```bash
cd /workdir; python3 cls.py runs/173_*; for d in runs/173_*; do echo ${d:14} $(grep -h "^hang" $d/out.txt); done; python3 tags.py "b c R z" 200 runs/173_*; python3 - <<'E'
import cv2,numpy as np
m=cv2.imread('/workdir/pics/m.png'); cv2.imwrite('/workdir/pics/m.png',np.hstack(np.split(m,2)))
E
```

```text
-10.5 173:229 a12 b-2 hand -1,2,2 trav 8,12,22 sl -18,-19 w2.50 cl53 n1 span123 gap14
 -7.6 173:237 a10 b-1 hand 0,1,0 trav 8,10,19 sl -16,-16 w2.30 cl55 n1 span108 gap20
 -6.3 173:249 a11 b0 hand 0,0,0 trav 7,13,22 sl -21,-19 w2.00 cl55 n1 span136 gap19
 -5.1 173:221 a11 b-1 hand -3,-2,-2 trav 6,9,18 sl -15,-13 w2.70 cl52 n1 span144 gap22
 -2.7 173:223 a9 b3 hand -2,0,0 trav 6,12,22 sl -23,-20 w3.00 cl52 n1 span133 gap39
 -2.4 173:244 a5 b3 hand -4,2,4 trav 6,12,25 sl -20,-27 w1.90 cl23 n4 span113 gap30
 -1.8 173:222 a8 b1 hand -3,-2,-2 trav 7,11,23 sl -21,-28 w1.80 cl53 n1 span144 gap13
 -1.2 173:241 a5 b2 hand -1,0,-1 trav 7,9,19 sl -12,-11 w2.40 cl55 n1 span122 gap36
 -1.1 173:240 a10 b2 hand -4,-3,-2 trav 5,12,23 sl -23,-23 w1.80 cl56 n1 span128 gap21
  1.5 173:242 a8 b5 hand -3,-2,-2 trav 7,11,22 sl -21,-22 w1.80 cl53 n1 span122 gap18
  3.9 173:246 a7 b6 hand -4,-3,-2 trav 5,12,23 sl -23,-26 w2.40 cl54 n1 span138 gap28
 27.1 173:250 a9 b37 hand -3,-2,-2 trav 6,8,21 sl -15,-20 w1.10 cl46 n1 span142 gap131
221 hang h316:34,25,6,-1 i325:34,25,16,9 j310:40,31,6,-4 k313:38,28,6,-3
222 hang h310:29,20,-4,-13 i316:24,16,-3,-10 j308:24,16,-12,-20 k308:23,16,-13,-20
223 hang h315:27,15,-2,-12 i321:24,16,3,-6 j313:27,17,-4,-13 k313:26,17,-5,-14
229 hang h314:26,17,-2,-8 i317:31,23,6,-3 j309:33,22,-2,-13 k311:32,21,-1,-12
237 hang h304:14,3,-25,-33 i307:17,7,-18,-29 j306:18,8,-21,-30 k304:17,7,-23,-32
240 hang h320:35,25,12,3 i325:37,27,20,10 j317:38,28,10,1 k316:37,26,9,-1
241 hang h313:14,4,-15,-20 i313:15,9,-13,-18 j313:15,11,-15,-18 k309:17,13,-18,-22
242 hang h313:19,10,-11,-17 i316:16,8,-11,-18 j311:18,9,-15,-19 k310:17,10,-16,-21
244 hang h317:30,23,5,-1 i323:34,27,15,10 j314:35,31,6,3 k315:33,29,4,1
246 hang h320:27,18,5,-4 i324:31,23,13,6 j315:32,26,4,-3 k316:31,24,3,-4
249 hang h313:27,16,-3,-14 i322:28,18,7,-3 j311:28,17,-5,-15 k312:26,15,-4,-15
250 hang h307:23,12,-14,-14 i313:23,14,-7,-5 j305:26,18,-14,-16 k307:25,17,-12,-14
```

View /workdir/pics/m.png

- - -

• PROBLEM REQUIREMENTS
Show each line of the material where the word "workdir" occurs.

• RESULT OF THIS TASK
cd /workdir; python3 cls.py runs/173_*; for d in runs/173_*; do echo ${d:14} $(grep -h "^hang" $d/out.txt); done; python3 tags.py "b c R z" 200 runs/173_*; python3 - <<'E'
m=cv2.imread('/workdir/pics/m.png'); cv2.imwrite('/workdir/pics/m.png',np.hstack(np.split(m,2)))
View /workdir/pics/m.png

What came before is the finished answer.